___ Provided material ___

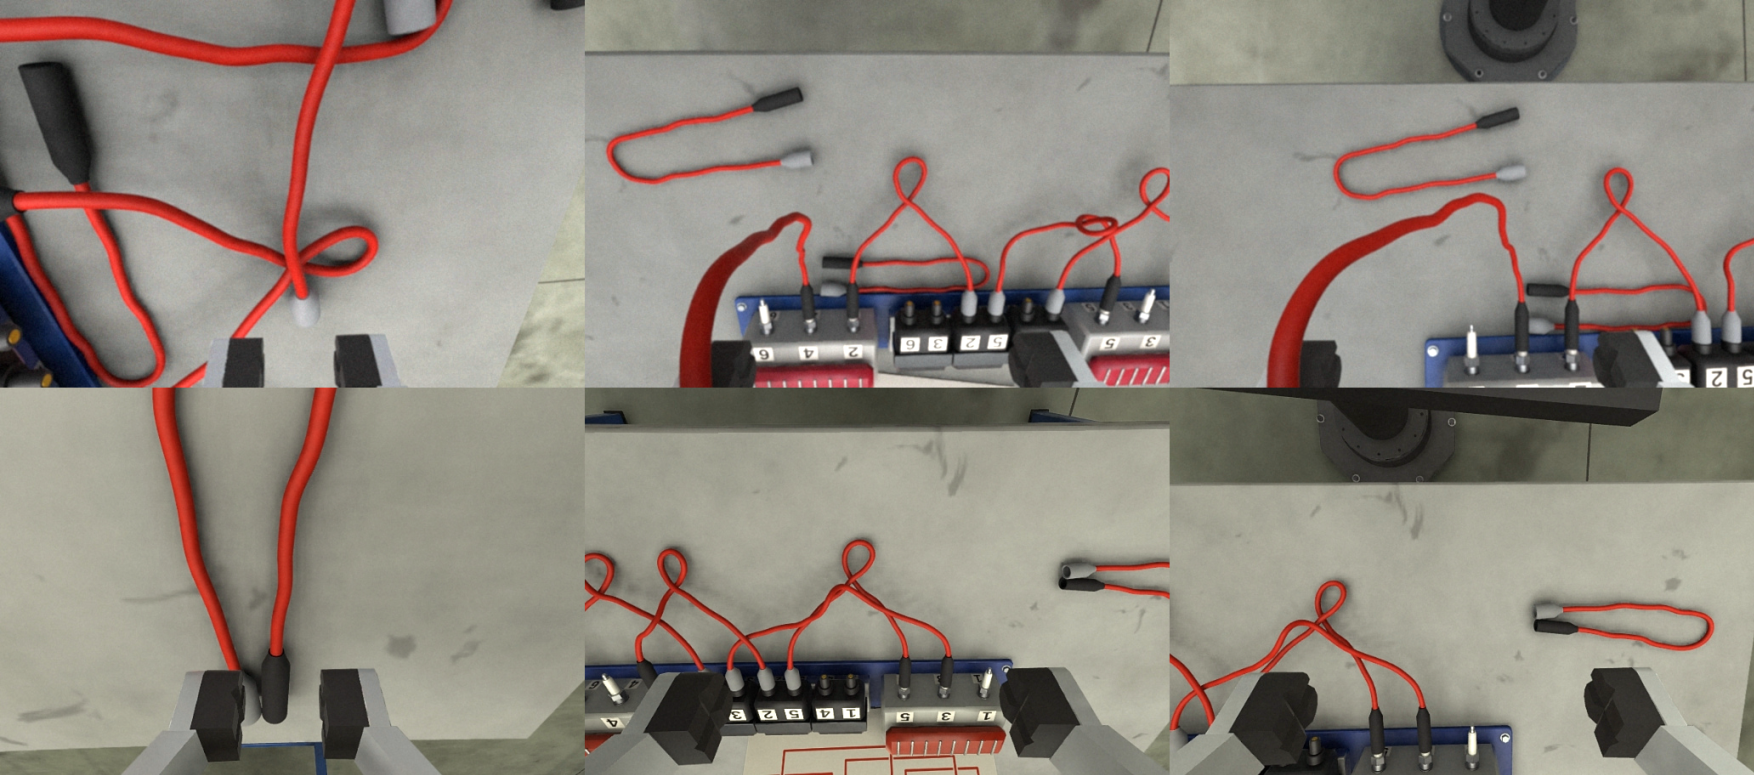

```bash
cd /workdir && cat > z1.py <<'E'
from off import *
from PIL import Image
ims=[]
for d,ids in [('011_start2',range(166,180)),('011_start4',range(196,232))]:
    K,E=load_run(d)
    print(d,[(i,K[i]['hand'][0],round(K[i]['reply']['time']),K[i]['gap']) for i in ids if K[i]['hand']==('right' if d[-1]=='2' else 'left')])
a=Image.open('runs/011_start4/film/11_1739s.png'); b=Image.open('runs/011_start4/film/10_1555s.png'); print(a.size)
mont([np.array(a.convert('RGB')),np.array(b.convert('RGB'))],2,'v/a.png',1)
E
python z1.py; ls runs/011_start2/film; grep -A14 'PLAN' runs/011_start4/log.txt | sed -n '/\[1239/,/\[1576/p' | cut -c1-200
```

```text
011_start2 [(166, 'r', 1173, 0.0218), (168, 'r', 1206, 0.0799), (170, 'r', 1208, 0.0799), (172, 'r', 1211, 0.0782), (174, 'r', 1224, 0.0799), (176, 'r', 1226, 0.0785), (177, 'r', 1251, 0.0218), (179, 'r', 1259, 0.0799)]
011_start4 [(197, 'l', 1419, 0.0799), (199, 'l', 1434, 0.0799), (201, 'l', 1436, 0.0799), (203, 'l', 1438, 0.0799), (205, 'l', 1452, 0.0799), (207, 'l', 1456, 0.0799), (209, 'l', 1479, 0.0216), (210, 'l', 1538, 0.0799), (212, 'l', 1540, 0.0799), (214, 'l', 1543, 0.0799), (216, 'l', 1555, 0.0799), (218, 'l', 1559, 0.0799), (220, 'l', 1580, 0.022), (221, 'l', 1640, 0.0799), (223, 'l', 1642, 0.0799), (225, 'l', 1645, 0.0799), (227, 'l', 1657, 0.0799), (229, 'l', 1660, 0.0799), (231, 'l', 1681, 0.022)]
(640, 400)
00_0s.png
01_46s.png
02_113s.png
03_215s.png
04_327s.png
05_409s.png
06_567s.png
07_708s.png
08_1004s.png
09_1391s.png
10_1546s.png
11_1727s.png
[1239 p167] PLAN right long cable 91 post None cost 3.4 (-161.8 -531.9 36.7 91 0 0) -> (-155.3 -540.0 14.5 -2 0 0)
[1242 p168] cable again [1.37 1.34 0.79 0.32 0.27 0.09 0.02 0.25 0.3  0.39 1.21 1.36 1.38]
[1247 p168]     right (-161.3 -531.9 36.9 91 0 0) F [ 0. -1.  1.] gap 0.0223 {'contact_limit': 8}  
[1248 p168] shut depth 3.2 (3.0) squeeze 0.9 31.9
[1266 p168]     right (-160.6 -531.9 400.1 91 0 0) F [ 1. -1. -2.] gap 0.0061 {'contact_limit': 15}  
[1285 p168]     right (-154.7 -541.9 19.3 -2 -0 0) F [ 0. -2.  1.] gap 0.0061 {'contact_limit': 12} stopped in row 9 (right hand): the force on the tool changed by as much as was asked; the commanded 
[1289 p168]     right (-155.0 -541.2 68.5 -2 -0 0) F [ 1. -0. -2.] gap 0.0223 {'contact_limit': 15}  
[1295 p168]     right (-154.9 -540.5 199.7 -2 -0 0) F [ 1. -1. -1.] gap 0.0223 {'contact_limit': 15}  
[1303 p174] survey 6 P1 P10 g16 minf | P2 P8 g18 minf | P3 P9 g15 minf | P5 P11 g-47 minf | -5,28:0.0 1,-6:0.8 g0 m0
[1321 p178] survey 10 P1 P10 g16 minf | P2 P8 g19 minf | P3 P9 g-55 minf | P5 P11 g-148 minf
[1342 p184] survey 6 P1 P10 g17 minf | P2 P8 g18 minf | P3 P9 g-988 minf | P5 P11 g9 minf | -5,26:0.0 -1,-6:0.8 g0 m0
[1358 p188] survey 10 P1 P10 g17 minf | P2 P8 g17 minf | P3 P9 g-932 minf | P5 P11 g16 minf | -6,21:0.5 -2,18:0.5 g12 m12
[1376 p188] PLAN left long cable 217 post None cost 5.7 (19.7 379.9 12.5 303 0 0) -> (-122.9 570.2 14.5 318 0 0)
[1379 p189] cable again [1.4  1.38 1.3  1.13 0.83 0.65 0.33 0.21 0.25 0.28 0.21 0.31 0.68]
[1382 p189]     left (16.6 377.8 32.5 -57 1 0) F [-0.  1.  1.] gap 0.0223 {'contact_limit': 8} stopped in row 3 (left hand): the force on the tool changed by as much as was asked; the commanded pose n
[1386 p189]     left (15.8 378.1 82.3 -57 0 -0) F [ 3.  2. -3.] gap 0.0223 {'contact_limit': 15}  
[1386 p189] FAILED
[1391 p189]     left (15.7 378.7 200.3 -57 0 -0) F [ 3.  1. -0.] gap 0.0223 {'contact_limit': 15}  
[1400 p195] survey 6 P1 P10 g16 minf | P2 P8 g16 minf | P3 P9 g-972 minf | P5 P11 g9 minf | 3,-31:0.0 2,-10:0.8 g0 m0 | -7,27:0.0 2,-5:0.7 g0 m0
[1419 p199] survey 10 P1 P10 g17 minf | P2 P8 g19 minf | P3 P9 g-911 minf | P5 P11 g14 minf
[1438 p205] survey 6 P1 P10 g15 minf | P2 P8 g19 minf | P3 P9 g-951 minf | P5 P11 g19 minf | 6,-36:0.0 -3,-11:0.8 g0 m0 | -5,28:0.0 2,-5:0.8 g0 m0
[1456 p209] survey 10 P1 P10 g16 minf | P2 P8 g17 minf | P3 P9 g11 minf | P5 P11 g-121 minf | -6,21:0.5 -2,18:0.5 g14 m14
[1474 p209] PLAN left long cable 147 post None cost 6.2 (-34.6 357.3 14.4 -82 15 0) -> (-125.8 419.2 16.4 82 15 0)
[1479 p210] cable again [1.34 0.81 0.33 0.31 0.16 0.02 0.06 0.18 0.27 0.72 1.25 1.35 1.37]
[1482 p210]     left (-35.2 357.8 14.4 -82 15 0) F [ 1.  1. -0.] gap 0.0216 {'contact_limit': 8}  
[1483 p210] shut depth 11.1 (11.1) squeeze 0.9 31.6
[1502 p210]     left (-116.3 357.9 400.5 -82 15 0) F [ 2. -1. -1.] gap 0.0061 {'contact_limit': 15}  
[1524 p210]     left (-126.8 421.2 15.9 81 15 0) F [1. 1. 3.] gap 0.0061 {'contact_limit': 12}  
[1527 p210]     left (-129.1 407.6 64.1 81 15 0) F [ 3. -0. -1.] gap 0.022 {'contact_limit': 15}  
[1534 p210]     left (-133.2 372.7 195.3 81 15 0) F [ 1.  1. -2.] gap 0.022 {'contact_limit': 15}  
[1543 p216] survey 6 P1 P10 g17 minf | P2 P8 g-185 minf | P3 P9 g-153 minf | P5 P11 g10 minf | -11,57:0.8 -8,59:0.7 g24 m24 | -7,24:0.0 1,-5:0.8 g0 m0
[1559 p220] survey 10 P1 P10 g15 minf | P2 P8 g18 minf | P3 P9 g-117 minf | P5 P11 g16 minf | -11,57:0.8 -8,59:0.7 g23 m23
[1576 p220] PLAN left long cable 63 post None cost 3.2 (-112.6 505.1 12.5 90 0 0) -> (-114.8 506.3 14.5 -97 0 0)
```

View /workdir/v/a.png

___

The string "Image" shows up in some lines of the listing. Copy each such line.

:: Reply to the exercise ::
from PIL import Image
a=Image.open('runs/011_start4/film/11_1739s.png'); b=Image.open('runs/011_start4/film/10_1555s.png'); print(a.size)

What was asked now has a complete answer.